Birds have a preen glad just above the tail that produces oils and waxes that the birds use to dress their feathers. A fascinating study revealed that the normal waxes are replaced by less volatile waxes during the nesting season of several ground-nesting shorebirds. Furthermore, if only the female of these species does the incubating, then only the females show the shift in wax composition. Ground-nesting birds are particularly vulnerable to predation by mammals, and experiments with a search dog trained to the smell of these waxes showed that the dog was less able to detect the waxes produced in the nesting season.
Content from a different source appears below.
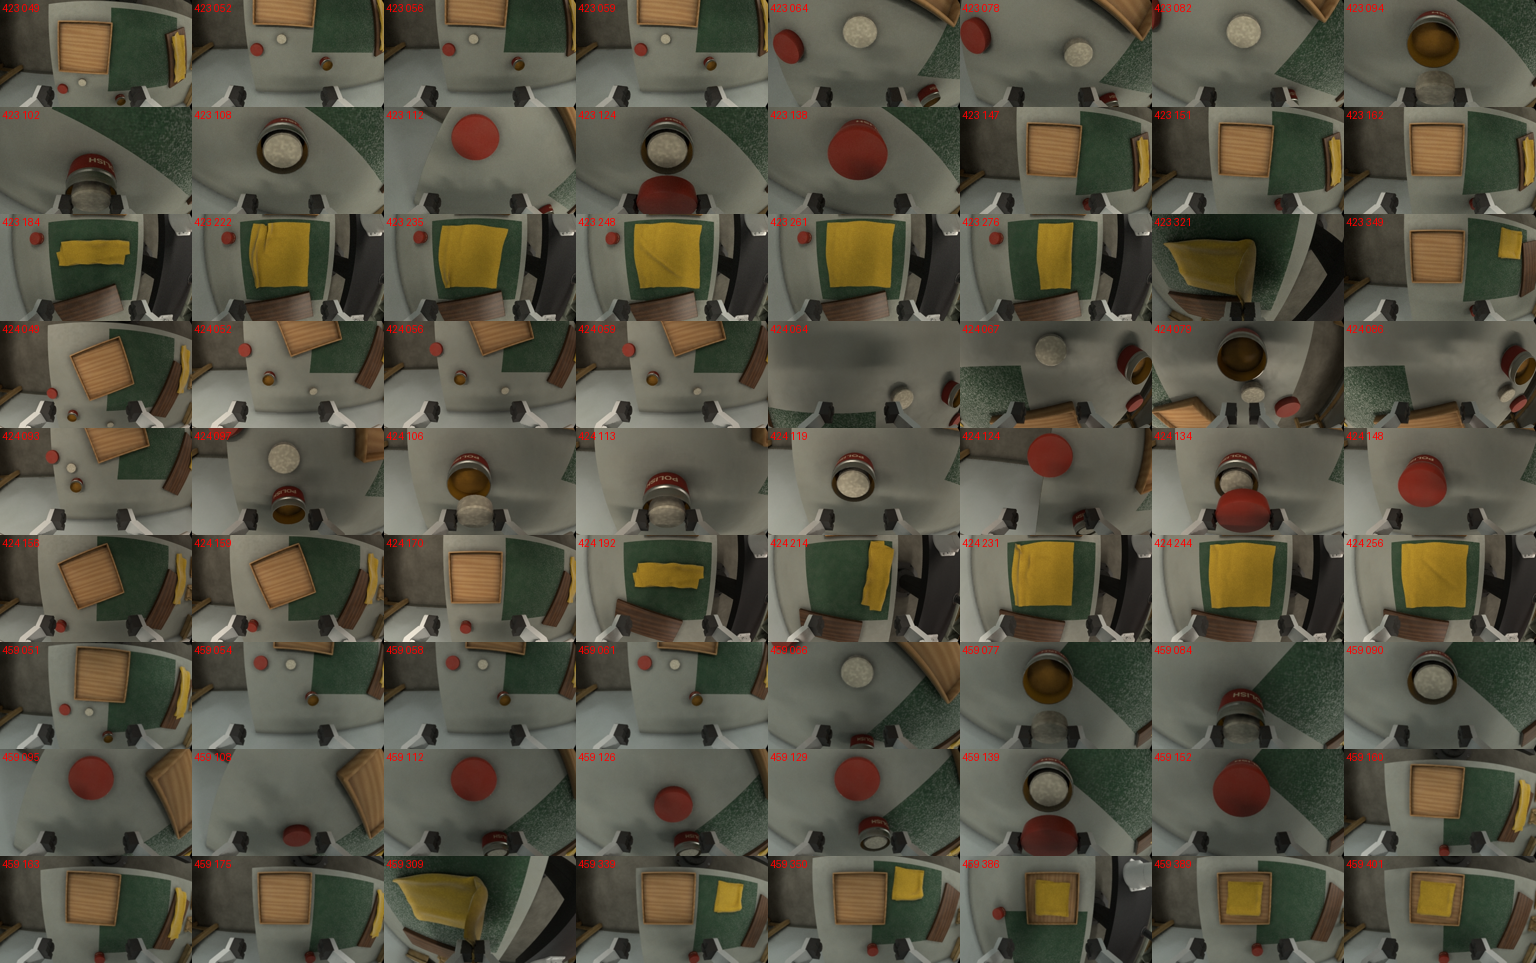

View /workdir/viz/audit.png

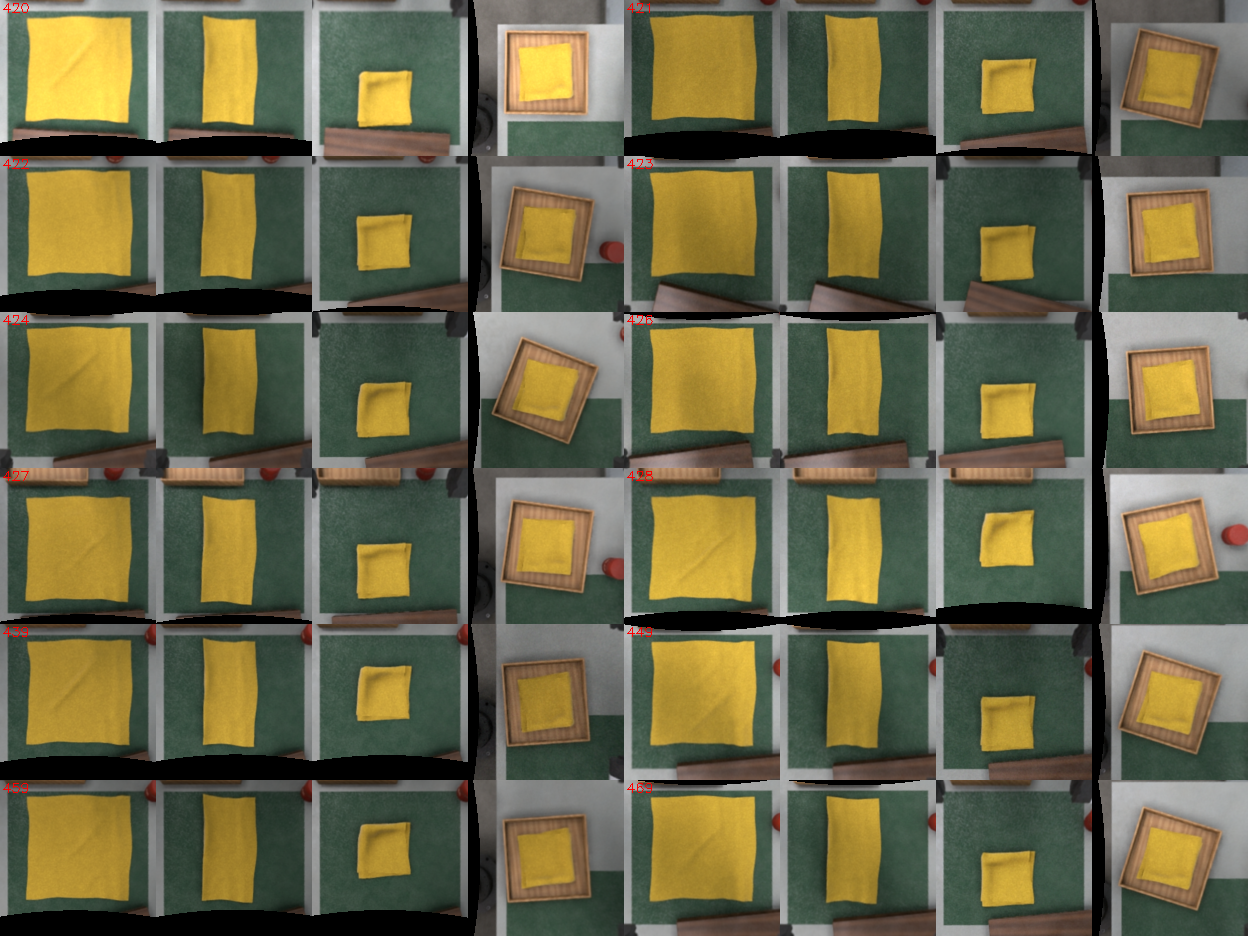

–In addition, there are hints—but only hints—that shifts in electrical fields, or in production of wakes by swimming animals, or in substrate vibrations have the potential to be used by prey animals to whom crypsis could be advantageous. There are, potentially, many ways to be hidden in plain ‘sight’. And many investigations are needed. In the meantime, it is useful and interesting to contemplate things beyond our usual ken.

A big thank you to the gracious CBJ librarians who promptly obtained a necessary reference for me!